Dianne Graves . In the Midst of Alarms: The Untold Story of Women and the War of 1812. Montreal: Robin Brass Studio, 2007. xv +496.; ill. ISBN 1-8969-4152-4.
D. J. Walker . Spanish Women and the Colonial Wars of the 1890s. Baton Rouge: Louisiana State University Press, 2008. ix+149 pp.; ill. ISBN 0-8071-3298-5.
Suzanne Evans . Mothers of Heroes, Mothers of Martyrs: World War I and the Politics of Grief. Montreal & Kingston: McGill-Queen's University Press, 2007. xii +211 pp.; ill. ISBN 0-7735-3188-2.
Erika Kuhlman . Reconstructing Patriarchy after the Great War: Women, Gender and Postwar Reconciliation between Nations. New York: Palgrave Macmillan, 2008. xiv +246 pp.; ill. ISBN 0-2306-0281-9.

Thirty years ago and more, historians of women began to reexamine the history of warfare and the state with questions about women in mind. Their work provided a strong foundation for subsequent generations of historians of women and gender who have expanded the field and developed new theoretical approaches. Five recent books affirm the vitality and theoretical importance of this area of inquiry and analysis and highlight the ongoing stages in the writing of the history of women and war.

Joe A. Mobley's Weary of War: Life on the Confederate Home Front is part of Praeger's Reflections on the Civil War Era series. Mobley, a former historian with the North Carolina Office of Archives and History who now teaches history at North Carolina State University, Raleigh, wrote the book as a "fresh look at life on the Confederate home front for the general reader and the new student of the American Civil War." (xiii) Mobley's purpose is to provide an introductory synthesis on the wartime Confederacy and those living within and escaping its boundaries; he has incorporated women's experiences throughout the narrative and has made them the center of his [End Page 183] study of wartime marriage and family life in the region.
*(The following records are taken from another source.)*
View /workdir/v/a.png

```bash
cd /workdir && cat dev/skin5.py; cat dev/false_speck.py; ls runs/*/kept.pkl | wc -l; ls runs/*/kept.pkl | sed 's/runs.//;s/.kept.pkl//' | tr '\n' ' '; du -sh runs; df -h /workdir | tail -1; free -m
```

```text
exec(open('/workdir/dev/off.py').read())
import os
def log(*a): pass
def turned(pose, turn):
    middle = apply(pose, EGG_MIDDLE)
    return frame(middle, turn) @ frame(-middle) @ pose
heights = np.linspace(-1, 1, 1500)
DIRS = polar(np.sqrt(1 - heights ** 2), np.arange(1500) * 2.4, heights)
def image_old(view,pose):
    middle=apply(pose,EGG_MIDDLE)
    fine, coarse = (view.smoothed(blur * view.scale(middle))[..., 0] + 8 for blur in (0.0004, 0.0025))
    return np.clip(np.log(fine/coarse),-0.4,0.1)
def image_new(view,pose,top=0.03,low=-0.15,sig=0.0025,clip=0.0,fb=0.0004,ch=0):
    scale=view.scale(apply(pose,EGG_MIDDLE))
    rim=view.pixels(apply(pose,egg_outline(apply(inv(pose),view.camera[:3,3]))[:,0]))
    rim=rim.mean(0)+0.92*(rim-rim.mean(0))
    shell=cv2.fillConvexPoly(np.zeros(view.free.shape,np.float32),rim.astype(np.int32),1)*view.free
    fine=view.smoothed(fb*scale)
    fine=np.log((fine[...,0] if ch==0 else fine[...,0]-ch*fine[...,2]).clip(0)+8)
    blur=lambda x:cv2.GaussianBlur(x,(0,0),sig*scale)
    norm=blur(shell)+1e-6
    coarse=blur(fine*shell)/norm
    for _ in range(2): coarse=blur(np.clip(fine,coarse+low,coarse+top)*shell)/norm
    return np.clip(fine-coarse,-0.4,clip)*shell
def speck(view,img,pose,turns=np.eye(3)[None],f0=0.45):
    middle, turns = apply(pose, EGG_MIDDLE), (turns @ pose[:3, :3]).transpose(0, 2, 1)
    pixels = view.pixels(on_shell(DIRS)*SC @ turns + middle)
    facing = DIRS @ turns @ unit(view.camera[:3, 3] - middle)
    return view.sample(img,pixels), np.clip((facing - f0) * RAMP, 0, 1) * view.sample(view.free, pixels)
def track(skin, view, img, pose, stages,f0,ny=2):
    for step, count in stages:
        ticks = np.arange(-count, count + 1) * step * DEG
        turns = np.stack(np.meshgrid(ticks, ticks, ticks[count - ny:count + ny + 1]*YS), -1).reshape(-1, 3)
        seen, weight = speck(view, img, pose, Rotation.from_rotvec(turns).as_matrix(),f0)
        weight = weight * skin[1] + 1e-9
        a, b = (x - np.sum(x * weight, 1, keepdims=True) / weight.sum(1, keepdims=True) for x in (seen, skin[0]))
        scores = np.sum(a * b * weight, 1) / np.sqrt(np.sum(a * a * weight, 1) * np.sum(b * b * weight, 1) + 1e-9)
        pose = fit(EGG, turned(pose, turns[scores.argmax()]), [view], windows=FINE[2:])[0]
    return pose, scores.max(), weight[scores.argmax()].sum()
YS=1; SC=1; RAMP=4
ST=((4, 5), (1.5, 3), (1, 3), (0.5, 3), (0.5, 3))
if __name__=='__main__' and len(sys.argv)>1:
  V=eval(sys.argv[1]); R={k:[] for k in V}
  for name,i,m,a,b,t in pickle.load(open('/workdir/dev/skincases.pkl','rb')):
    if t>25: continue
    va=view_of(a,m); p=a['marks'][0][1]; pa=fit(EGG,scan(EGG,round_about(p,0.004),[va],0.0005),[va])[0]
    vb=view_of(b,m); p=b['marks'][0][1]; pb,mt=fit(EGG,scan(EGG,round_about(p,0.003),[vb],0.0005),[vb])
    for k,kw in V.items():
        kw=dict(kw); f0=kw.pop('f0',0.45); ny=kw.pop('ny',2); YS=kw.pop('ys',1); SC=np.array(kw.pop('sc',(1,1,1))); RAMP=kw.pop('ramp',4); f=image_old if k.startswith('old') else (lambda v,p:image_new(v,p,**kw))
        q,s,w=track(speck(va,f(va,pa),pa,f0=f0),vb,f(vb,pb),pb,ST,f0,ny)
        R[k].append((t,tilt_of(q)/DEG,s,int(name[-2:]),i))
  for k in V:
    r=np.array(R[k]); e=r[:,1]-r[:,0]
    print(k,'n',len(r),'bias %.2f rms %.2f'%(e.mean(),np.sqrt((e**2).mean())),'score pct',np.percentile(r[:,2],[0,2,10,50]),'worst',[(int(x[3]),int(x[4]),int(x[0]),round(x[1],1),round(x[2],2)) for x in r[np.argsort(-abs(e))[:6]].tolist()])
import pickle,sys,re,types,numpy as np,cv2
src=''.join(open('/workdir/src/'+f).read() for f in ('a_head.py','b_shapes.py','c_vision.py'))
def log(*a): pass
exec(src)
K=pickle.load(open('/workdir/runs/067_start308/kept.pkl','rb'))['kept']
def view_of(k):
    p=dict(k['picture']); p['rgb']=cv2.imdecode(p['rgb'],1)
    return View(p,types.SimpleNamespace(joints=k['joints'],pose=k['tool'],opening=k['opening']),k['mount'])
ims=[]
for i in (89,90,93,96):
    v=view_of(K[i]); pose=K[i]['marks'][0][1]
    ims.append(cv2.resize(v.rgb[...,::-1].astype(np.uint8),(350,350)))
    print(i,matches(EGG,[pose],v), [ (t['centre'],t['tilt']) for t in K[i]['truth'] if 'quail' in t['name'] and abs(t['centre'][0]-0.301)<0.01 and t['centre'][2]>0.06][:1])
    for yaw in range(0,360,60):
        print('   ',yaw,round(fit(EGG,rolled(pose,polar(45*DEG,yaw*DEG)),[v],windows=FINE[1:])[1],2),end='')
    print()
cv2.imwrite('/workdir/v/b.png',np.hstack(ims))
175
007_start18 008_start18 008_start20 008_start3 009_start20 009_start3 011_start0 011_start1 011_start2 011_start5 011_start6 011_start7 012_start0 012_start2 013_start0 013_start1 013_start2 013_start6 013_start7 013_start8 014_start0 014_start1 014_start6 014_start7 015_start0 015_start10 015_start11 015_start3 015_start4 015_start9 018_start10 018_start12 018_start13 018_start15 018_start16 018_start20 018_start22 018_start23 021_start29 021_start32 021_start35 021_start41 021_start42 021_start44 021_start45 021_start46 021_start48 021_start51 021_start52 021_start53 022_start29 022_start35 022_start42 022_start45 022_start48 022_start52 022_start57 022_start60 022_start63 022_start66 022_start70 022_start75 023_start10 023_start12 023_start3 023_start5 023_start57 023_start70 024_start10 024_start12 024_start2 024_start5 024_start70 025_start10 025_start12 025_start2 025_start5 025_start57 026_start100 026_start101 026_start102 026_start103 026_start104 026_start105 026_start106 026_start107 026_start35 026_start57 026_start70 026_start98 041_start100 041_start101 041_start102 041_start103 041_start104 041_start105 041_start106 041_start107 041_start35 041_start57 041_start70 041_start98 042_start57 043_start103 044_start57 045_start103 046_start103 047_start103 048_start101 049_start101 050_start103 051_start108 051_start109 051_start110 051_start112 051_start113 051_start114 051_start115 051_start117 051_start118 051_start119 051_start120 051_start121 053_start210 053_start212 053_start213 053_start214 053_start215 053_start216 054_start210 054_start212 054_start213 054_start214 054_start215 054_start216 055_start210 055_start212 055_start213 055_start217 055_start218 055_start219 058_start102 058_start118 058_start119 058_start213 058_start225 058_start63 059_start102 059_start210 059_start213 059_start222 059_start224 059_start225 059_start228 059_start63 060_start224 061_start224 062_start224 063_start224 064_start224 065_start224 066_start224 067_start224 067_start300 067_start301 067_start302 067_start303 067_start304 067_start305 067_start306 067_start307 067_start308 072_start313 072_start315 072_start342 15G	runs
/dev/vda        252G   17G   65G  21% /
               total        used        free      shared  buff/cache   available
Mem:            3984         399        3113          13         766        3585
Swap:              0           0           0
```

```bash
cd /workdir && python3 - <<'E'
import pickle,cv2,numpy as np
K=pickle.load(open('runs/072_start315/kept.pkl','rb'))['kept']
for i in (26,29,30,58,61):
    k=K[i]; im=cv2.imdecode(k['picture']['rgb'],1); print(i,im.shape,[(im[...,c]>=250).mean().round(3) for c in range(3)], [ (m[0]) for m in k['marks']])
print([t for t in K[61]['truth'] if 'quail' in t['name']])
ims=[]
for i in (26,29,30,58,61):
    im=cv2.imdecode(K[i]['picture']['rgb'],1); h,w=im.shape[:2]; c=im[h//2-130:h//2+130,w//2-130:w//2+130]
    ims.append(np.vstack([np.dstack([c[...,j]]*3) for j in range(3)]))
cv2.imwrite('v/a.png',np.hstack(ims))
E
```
Mobley relies on the work of several generations of historians of women and the US Civil War, from Mary Elizabeth Massey to Bell Irvin Wiley to Drew Gilpin Faust, and utilizes materials from important scholarly anthologies including those edited by Catherine Clinton. He also brings the voices of women to his narrative directly by drawing from their diaries, letters, and reminiscences.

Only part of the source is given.